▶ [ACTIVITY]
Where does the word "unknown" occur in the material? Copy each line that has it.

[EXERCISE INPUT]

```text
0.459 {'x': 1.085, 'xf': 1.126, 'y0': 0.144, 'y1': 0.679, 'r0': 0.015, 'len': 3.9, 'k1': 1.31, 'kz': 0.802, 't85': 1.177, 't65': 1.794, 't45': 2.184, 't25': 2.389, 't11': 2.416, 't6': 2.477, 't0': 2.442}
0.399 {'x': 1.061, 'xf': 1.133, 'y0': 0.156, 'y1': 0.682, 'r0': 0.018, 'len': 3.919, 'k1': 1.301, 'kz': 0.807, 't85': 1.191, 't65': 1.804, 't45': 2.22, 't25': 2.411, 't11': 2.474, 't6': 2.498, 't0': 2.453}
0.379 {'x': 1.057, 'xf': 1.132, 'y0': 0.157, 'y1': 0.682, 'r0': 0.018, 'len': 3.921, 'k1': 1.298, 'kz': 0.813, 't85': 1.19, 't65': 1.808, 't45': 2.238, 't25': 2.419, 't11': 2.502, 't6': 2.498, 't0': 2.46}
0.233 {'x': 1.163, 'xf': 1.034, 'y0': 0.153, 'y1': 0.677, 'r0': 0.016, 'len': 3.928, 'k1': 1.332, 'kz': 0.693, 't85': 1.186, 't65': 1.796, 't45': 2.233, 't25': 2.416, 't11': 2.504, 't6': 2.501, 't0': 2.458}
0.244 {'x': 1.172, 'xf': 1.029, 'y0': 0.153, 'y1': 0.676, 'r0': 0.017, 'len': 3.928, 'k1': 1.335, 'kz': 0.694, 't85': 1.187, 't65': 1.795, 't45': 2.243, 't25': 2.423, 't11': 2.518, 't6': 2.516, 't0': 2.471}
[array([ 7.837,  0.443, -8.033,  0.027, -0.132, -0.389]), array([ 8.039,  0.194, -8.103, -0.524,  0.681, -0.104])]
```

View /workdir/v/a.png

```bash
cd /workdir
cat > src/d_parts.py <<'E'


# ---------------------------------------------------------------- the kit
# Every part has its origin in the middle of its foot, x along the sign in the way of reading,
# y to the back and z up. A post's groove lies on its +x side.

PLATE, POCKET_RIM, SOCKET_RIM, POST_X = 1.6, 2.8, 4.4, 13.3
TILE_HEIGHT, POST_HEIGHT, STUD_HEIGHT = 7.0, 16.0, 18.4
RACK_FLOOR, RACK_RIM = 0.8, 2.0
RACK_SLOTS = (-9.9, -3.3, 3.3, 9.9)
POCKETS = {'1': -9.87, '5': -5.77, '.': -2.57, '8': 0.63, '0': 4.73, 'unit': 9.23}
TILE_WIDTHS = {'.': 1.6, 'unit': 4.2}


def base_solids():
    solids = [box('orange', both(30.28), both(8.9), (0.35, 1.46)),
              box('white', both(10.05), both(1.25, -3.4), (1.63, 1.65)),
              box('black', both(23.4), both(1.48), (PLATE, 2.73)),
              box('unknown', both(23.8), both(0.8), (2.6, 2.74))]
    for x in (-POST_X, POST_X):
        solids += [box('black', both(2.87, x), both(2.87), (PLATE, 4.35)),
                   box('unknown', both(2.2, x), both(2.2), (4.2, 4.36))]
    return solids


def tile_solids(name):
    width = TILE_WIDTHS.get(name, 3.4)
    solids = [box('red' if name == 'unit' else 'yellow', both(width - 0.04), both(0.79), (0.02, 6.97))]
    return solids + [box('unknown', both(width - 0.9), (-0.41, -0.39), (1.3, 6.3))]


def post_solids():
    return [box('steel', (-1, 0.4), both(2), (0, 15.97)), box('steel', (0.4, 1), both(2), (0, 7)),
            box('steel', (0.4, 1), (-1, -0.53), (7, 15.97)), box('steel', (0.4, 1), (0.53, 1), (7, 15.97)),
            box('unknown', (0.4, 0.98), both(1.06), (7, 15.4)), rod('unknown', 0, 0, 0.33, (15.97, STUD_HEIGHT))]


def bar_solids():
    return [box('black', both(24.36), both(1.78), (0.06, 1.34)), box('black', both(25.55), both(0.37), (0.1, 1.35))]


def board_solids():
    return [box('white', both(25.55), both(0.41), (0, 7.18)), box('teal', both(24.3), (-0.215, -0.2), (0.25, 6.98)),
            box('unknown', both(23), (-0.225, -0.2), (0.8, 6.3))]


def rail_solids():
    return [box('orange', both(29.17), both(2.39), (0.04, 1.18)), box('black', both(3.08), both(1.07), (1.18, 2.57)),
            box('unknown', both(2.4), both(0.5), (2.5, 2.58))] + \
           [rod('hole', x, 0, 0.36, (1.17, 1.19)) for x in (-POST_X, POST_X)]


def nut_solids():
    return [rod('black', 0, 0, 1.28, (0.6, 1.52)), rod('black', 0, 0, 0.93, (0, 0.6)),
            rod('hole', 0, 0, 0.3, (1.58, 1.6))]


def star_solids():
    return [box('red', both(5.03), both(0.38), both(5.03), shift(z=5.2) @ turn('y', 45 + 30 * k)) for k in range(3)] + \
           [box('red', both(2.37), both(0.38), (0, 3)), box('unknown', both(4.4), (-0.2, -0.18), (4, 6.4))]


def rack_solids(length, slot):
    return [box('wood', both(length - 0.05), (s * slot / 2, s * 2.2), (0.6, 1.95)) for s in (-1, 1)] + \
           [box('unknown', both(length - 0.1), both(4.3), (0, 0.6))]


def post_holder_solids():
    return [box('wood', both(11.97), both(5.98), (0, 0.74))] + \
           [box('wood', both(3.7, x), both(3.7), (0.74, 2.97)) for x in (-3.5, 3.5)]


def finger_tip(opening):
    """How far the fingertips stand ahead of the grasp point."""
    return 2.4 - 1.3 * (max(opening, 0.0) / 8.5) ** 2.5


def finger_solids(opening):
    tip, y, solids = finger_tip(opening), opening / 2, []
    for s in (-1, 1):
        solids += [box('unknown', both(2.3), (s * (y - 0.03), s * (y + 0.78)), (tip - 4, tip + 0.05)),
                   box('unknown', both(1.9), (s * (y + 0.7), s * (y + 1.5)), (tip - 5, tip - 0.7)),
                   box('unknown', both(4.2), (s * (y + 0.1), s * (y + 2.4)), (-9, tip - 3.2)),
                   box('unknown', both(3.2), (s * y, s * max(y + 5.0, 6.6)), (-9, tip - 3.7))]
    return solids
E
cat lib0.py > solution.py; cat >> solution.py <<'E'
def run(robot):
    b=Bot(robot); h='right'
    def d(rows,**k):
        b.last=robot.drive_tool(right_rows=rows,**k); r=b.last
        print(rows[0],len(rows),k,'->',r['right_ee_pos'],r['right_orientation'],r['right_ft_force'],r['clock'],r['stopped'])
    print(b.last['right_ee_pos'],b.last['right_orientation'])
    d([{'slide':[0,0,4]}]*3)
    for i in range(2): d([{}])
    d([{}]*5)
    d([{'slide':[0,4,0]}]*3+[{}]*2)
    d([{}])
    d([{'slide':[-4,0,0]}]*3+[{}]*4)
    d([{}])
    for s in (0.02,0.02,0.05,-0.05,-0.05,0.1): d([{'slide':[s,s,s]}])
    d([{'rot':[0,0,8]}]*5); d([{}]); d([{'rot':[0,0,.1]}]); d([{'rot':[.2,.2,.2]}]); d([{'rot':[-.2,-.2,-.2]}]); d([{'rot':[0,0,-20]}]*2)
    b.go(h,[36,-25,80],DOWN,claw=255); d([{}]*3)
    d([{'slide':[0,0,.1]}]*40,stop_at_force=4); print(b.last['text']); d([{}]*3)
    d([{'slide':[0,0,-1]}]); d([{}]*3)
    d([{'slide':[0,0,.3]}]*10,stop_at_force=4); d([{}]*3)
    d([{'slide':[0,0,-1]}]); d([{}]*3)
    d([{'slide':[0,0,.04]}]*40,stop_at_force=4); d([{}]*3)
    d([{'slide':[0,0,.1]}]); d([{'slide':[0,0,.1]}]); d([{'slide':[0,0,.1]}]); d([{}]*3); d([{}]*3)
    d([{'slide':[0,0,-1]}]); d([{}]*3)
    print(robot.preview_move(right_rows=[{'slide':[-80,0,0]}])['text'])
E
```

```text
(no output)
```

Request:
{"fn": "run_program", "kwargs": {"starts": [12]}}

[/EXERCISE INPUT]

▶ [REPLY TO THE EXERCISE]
              box('unknown', both(23.8), both(0.8), (2.6, 2.74))]
                   box('unknown', both(2.2, x), both(2.2), (4.2, 4.36))]
    return solids + [box('unknown', both(width - 0.9), (-0.41, -0.39), (1.3, 6.3))]
            box('unknown', (0.4, 0.98), both(1.06), (7, 15.4)), rod('unknown', 0, 0, 0.33, (15.97, STUD_HEIGHT))]
            box('unknown', both(23), (-0.225, -0.2), (0.8, 6.3))]
            box('unknown', both(2.4), both(0.5), (2.5, 2.58))] + \
           [box('red', both(2.37), both(0.38), (0, 3)), box('unknown', both(4.4), (-0.2, -0.18), (4, 6.4))]
           [box('unknown', both(length - 0.1), both(4.3), (0, 0.6))]
        solids += [box('unknown', both(2.3), (s * (y - 0.03), s * (y + 0.78)), (tip - 4, tip + 0.05)),
                   box('unknown', both(1.9), (s * (y + 0.7), s * (y + 1.5)), (tip - 5, tip - 0.7)),
                   box('unknown', both(4.2), (s * (y + 0.1), s * (y + 2.4)), (-9, tip - 3.2)),
                   box('unknown', both(3.2), (s * y, s * max(y + 5.0, 6.6)), (-9, tip - 3.7))]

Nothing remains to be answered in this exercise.